Afterword: Ted Kosmatka
This discussion of the story’s origins contains spoilers.
Ted Kosmatka, author of "N-Words," said that the story was inspired by his discovery, during college, that science can not only be wrong, but racist.
"During my sophomore year of college, I had a three-hour gap between classes twice a week, and with nothing better to do, ended up at the campus library where I eventually found my way to the scientific periodicals. The library had issues of various scientific journals dating all the way back to 1906. So that’s where I started, 1906, and I spent the next two years reading my way up to the present. I read every single issue of one prominent scientific journal– nearly a hundred years worth. I’m not sure many people have ever done that. It changed my whole view of science. I learned that science is fallible, and that in the wrong hands, it can absolutely be racist."
"I learned that scientists have always had a talent for proving that people who looked and acted just like themselves–who came from backgrounds just like themselves– were the smartest, best kind of people in the world," he continued. "Don’t believe me? Go to the scientific journals; read the 1920s. You’ll find entire issues preoccupied with racial hierarchies; you’ll find several studies dedicated to helping readers perceive the vast universe of significance which can be inferred from differences in average cranial capacity that amount to little more than a few dozen cc’s. (You don’t even want to see what science did with the US army’s helmet-size data from WWI). But these same scientists who made mountains out of 30cc mole hills are strangely silent on the subject of the Neanderthal– a walk of man whose cranial capacity is actually larger than modern man’s. In some cases, much larger. Another thing I learned about science from reading those periodicals is this: science is very good at ignoring facts which don’t fit the accepted paradigm."
Things are much better now than they used to be–science is better at weeding out the biases of its practitioners–but you can still see those biases bleeding through in spots if you look hard enough, Kosmatka said. "I think this has been particularly true in the case of the Homo neanderthalensis," he said. "If you go to a museum and look at the old displays, a lot of what you see is just wrong. Recent DNA studies are proving that. What you see in those old museum displays isn’t really science at all– but an interpretation filtered through a series of faulty presumptions which are indicative–if they are indicative of anything– more of the biases of the scientists who made the model than of any ultimate truth about the Neanderthals themselves. Why put dark hair, dark eyes, and olive skin on a Neanderthal? Yet again and again, that’s what you’ve seen."
When Kosmatka reads the modern scientific take on Neanderthals, he sees the same old arrogance. "I see scientists displaying a talent for proving that people who look and act just like themselves are the smartest, best kind of people in the word–and our lowly Neanderthal places a distant second," he said. "There is one particular Neanderthal fossil that has always fascinated me beyond all others: Amud I. Amud I was a truly massive individual. He was tall, and not just for a Neanderthal. He was a shade under six feet, and had a cranial capacity of 1740ccs. (Modern European’s average around 1410.) In certain scientific circles, they’re still debating if Neanderthals had language! What the hell was Amud I doing with 1740cc’s worth of gray matter, if not speaking? Brain tissue is metabolically expensive. All that muscle, all that bone, it has to be paid for."
"What do we really know about Neanderthals? We know what their bones tell us," Kosmatka continued. "By the ratios of the carbon isotopes in their bones, we can reconstruct their diets. We can study the marks left by their muscle attachments. We can pour mustard seeds into their skulls and then empty those seeds into graduated cylinders in order to estimate their cranial capacity. So we know this: they had large brains; they had truly massive musculatures not typically found today except in elite athletes. They were hunters of big game. That they are no longer alive isn’t evidence of some intrinsic inferiority."
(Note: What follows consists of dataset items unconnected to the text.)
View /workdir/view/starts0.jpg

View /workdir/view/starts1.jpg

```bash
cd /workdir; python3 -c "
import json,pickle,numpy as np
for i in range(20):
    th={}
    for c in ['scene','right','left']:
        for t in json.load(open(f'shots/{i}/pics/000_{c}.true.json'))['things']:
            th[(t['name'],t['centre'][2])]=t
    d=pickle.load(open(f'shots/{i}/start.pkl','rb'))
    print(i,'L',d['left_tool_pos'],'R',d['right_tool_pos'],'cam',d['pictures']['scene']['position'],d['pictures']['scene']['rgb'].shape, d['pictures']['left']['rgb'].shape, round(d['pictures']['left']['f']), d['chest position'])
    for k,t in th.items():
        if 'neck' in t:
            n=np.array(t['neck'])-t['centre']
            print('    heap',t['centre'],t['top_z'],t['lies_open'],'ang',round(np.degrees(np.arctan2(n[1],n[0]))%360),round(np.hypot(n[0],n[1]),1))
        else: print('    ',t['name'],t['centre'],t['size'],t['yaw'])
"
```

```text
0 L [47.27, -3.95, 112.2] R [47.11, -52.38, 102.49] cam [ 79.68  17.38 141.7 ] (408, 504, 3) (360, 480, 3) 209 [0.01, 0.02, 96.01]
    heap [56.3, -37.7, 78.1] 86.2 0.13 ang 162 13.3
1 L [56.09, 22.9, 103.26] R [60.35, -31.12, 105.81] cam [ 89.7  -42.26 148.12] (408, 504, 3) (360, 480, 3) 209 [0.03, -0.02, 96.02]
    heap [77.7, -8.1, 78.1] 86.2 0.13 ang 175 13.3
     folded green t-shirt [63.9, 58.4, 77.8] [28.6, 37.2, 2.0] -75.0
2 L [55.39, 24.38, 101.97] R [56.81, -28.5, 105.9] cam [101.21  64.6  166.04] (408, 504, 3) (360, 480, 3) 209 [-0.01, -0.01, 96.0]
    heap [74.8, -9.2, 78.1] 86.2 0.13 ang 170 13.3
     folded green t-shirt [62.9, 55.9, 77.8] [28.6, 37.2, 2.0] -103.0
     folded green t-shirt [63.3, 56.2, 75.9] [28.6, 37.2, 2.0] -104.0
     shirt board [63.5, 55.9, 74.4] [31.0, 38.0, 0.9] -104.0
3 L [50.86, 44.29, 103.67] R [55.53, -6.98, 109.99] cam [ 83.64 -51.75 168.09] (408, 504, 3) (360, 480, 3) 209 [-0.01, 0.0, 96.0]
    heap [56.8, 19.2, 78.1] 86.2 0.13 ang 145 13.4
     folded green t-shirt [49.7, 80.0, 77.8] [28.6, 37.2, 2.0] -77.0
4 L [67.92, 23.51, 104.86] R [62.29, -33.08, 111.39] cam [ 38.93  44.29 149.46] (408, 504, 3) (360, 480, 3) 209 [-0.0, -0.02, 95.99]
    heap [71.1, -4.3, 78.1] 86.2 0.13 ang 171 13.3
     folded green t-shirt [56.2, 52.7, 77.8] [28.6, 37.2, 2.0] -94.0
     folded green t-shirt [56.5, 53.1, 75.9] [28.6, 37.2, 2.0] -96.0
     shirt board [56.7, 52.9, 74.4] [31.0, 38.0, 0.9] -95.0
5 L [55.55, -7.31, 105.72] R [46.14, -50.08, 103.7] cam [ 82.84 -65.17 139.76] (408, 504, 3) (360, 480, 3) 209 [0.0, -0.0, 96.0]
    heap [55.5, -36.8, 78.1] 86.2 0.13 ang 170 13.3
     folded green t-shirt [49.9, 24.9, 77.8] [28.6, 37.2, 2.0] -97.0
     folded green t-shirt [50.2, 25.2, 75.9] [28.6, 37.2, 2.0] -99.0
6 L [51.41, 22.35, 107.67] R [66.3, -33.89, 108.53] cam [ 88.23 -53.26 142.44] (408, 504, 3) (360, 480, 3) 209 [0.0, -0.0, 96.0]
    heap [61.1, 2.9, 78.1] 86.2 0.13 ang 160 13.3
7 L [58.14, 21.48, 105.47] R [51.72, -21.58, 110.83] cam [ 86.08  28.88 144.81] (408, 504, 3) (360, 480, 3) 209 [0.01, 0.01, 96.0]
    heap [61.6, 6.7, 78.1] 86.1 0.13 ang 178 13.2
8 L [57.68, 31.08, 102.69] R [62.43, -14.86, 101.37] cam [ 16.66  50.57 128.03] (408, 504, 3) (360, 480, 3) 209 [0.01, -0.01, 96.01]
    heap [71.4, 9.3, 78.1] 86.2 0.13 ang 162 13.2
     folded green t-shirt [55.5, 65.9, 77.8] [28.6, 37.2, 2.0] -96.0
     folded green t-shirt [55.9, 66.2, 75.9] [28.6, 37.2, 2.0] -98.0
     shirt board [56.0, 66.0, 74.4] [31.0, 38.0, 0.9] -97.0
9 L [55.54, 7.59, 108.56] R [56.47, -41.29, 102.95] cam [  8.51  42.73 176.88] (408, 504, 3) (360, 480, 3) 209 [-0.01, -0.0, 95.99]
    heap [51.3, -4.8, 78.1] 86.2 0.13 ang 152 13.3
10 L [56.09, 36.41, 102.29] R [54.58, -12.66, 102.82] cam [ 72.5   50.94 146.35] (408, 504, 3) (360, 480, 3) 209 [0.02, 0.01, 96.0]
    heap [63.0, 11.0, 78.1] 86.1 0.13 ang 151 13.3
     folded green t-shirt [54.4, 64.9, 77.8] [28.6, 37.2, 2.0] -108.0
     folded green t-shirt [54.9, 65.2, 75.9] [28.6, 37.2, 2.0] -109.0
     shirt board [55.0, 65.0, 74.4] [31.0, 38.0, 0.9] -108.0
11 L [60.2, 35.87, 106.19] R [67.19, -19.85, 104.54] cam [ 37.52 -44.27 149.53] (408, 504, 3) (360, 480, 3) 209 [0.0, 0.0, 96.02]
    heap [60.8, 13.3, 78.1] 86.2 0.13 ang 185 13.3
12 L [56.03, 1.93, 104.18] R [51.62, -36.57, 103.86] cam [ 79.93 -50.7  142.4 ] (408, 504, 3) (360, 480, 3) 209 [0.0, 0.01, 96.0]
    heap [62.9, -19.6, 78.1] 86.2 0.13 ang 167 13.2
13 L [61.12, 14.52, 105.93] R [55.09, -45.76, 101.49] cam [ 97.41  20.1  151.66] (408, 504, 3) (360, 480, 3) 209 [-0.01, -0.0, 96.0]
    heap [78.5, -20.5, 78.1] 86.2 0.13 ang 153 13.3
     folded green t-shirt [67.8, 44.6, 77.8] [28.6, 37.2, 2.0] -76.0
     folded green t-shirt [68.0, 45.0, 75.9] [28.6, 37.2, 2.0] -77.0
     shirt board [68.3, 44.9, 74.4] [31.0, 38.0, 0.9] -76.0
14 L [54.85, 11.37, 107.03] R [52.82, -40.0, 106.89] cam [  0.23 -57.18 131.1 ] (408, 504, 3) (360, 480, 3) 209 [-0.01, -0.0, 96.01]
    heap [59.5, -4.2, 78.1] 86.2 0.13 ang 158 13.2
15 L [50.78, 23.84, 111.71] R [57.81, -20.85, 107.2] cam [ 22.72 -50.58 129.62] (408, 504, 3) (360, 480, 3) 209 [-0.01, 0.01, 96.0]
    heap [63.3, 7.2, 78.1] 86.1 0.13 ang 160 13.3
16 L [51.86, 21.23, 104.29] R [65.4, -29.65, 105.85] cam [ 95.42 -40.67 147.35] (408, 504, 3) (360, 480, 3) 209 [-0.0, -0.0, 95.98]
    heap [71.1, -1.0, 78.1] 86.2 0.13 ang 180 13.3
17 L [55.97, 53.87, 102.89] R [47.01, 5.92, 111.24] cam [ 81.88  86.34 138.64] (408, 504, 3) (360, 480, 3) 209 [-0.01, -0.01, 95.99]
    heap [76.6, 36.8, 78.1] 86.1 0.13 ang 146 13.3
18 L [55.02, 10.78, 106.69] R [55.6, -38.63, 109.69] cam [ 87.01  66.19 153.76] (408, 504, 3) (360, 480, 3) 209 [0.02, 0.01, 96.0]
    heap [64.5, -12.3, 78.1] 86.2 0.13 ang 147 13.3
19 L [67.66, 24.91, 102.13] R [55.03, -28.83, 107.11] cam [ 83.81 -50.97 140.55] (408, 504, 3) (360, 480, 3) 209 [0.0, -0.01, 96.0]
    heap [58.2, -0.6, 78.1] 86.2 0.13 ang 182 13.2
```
There is a change coming, Kosmatka said. "We’re at a point when some very difficult questions about cloning need to be addressed; and by addressed, I don’t mean just creating more laws against it which most of the world won’t be bound by anyway," he said. "It’s not enough to create laws against certain procedures because the truth is that man has proved again and again that when a new technology becomes available, it will be used–somewhere. We’ve cloned dogs, and sheep, and monkeys. At some point in the very near future we’ll clone humans. It will happen. But the bar won’t stop there. That bar will keep moving, and I’m not saying that’s necessarily a bad thing, because it’s what we do, as humans–we keep moving that bar; that’s our specialty. But there are a lot of different way things can go. And while we’re out there practicing the art of being who and what we are, somebody needs to stop and wonder what will happen if we bring back something that’s better than us."